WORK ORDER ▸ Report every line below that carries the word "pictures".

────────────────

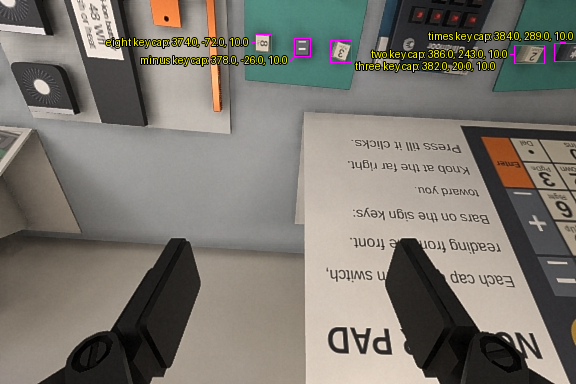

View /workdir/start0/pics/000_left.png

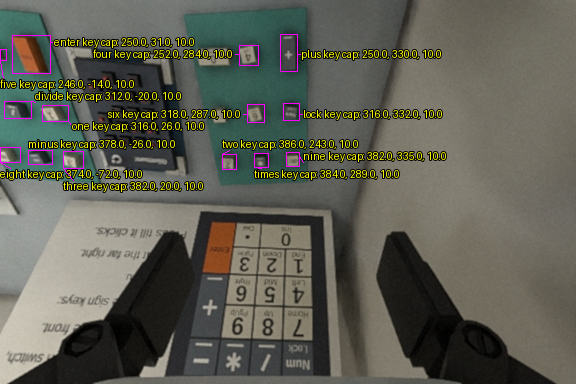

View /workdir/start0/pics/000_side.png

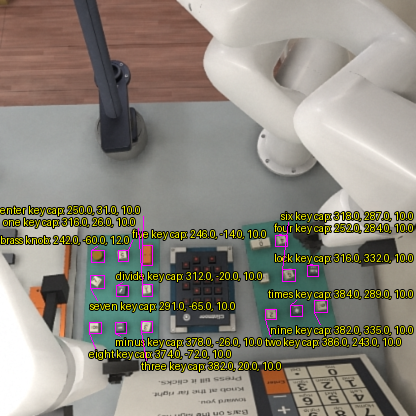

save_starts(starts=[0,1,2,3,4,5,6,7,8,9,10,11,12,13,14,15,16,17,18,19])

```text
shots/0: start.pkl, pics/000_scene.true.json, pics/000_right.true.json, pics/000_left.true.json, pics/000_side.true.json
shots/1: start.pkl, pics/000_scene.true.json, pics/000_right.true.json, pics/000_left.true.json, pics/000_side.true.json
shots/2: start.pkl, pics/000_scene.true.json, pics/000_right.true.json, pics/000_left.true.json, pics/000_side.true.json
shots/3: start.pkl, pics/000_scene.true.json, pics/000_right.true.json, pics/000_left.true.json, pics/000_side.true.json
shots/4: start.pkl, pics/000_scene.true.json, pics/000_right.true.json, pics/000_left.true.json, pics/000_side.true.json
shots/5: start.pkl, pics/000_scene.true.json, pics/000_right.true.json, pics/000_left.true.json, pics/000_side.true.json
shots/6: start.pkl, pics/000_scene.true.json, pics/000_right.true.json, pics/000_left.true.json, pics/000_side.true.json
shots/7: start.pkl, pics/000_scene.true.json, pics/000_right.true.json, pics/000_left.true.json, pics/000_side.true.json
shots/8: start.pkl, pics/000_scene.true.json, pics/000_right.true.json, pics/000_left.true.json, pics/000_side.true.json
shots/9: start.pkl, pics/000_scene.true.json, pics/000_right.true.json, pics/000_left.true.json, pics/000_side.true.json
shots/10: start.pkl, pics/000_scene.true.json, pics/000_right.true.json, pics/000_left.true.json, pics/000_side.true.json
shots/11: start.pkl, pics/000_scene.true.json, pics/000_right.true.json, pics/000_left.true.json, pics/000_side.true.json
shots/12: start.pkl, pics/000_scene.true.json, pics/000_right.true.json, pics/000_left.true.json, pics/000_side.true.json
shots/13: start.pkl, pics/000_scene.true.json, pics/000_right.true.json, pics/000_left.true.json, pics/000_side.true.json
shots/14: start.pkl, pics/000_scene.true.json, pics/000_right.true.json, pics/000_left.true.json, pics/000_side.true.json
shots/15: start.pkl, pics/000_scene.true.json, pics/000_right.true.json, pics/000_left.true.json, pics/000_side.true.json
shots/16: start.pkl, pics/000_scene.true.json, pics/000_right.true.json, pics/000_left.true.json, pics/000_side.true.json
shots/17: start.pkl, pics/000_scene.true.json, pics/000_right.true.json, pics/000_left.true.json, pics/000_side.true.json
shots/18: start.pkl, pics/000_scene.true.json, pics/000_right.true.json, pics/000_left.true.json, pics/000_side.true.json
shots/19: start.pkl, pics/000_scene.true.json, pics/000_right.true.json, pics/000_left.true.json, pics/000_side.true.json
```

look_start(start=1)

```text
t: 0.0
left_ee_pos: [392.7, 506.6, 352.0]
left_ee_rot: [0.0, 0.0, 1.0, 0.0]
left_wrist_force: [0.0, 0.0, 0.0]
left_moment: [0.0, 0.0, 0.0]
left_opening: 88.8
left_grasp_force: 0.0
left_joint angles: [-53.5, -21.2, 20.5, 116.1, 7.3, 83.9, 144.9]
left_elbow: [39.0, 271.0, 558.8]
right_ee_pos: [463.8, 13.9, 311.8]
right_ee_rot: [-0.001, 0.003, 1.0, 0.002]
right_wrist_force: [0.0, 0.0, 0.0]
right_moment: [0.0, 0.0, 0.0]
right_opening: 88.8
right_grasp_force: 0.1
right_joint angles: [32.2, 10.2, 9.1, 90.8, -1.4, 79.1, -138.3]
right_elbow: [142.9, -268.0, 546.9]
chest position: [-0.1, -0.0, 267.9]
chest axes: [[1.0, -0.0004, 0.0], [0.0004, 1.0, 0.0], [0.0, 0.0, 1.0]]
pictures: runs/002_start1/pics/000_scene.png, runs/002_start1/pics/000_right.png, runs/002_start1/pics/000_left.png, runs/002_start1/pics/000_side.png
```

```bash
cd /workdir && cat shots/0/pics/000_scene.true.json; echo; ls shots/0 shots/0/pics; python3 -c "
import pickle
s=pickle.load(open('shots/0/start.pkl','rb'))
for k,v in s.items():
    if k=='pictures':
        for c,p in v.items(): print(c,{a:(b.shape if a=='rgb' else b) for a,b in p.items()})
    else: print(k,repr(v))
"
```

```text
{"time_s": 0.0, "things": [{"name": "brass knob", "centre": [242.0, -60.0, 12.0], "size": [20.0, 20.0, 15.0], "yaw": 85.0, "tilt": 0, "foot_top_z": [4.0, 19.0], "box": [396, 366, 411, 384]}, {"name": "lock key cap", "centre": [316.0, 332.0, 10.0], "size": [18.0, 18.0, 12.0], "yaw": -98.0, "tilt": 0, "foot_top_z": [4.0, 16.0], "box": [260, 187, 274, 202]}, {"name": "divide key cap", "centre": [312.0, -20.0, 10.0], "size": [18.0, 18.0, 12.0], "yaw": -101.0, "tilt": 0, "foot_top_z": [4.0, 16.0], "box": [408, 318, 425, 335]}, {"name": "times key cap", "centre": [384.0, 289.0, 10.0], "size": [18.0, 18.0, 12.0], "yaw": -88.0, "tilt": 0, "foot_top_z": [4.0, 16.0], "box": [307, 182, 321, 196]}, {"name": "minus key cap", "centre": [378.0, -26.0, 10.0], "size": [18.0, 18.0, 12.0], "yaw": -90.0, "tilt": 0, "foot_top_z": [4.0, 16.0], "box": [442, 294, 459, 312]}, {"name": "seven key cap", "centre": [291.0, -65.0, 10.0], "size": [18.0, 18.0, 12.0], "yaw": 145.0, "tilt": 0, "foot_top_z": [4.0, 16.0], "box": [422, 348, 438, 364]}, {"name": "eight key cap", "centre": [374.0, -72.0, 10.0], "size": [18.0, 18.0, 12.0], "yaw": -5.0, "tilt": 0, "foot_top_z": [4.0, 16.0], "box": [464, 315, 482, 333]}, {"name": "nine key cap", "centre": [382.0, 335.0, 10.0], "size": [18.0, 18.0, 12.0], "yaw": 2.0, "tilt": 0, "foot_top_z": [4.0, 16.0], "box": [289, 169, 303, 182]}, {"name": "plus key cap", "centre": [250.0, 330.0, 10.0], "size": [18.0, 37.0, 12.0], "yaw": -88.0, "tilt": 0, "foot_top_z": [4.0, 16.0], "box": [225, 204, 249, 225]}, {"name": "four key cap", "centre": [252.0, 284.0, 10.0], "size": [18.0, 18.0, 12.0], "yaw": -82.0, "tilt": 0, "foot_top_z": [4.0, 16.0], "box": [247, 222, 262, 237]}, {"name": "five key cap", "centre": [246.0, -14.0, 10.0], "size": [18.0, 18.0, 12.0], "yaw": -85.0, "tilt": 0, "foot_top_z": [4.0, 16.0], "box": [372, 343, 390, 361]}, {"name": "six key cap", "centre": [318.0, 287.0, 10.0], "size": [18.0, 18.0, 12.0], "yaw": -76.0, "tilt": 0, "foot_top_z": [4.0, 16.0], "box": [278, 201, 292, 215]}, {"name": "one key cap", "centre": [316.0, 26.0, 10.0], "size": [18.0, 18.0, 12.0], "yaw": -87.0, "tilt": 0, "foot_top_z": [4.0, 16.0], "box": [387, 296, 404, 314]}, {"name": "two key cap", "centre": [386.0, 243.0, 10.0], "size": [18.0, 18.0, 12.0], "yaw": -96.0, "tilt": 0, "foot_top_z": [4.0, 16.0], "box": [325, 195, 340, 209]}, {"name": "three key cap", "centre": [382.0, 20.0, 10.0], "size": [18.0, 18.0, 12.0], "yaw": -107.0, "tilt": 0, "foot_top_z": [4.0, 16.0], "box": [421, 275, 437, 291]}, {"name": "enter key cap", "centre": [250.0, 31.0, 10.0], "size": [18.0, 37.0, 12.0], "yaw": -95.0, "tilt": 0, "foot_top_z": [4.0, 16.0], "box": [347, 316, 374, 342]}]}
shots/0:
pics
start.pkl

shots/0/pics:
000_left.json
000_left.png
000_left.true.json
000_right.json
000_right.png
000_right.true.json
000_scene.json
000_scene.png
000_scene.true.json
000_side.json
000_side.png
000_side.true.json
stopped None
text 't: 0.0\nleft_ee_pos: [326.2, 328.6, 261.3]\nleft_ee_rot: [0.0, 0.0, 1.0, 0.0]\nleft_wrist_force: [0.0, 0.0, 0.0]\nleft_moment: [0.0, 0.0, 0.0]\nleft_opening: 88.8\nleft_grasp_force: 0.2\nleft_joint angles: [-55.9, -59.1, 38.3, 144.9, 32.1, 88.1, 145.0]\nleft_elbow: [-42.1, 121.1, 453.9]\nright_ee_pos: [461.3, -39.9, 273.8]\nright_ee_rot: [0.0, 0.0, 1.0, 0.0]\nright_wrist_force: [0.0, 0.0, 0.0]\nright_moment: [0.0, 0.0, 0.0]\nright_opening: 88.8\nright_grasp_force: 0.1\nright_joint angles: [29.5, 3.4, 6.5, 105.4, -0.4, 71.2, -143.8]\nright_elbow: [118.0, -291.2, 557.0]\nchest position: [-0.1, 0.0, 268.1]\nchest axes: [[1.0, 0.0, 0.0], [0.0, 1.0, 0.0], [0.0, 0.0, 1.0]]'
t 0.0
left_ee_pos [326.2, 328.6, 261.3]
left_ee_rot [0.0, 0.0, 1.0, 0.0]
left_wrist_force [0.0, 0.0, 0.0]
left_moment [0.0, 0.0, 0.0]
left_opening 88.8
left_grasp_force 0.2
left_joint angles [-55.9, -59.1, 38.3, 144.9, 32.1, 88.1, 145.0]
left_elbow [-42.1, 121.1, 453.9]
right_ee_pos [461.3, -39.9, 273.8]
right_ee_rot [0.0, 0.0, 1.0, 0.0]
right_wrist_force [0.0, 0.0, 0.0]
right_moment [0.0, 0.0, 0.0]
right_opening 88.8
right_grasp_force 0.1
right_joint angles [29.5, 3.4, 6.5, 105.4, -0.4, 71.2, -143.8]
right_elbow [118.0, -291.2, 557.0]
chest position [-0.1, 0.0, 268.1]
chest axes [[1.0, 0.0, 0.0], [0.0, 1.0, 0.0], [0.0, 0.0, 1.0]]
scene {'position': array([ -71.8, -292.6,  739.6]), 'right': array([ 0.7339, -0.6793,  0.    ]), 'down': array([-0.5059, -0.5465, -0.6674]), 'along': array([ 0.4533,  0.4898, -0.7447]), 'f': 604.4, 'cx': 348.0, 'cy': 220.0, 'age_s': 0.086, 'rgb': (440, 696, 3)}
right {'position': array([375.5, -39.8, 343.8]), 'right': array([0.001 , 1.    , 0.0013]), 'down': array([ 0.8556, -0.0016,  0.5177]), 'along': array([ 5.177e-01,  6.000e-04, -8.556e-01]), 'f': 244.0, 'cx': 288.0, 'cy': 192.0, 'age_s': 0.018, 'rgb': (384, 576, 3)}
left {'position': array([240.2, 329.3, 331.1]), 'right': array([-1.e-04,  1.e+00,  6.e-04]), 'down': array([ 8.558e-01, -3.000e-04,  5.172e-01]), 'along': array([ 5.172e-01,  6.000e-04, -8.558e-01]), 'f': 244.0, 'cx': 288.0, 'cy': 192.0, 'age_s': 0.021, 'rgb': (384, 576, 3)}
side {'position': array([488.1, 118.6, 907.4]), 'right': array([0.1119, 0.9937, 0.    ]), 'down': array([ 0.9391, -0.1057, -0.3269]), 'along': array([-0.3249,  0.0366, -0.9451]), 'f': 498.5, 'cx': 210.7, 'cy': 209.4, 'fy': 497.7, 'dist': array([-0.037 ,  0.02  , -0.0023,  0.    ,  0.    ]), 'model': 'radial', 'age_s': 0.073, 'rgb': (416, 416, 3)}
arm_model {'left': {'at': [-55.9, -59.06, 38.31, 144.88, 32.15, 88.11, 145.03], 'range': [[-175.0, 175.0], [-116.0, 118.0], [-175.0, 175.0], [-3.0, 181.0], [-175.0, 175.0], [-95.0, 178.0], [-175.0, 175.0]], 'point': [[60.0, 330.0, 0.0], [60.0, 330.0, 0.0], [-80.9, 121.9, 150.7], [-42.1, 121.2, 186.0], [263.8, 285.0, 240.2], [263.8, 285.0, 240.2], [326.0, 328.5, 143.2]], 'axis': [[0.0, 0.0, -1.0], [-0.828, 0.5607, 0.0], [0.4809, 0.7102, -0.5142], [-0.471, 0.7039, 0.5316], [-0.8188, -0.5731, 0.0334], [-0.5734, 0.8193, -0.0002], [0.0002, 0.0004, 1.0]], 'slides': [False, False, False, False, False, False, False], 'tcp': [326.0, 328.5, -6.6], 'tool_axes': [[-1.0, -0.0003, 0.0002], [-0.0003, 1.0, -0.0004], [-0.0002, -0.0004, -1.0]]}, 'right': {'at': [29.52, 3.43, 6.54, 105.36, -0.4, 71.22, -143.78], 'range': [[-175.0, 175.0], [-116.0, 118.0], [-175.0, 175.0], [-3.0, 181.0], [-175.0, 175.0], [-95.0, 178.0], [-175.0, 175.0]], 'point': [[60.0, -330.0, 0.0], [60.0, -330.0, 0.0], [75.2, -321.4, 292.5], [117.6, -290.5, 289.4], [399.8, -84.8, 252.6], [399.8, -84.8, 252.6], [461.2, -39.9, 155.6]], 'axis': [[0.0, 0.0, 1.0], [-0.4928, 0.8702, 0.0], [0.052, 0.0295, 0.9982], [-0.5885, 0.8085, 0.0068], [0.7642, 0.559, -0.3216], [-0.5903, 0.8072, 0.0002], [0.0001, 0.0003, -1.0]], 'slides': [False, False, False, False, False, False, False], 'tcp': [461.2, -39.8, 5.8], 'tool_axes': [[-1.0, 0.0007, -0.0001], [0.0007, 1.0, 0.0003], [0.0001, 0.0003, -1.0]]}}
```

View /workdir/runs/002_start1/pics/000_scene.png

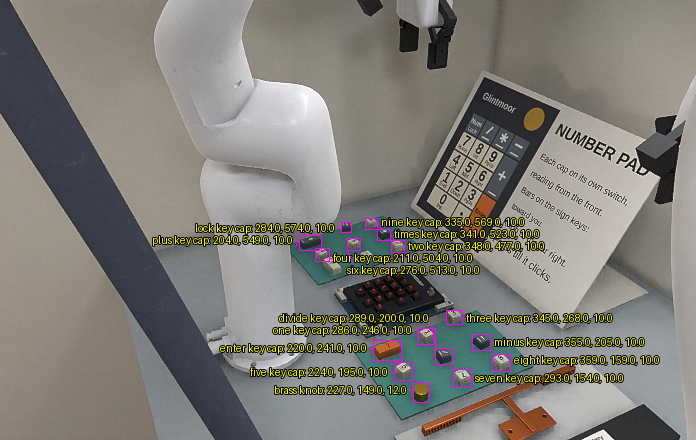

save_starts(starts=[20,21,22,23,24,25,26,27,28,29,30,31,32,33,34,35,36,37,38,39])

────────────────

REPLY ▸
pictures: runs/002_start1/pics/000_scene.png, runs/002_start1/pics/000_right.png, runs/002_start1/pics/000_left.png, runs/002_start1/pics/000_side.png
    if k=='pictures':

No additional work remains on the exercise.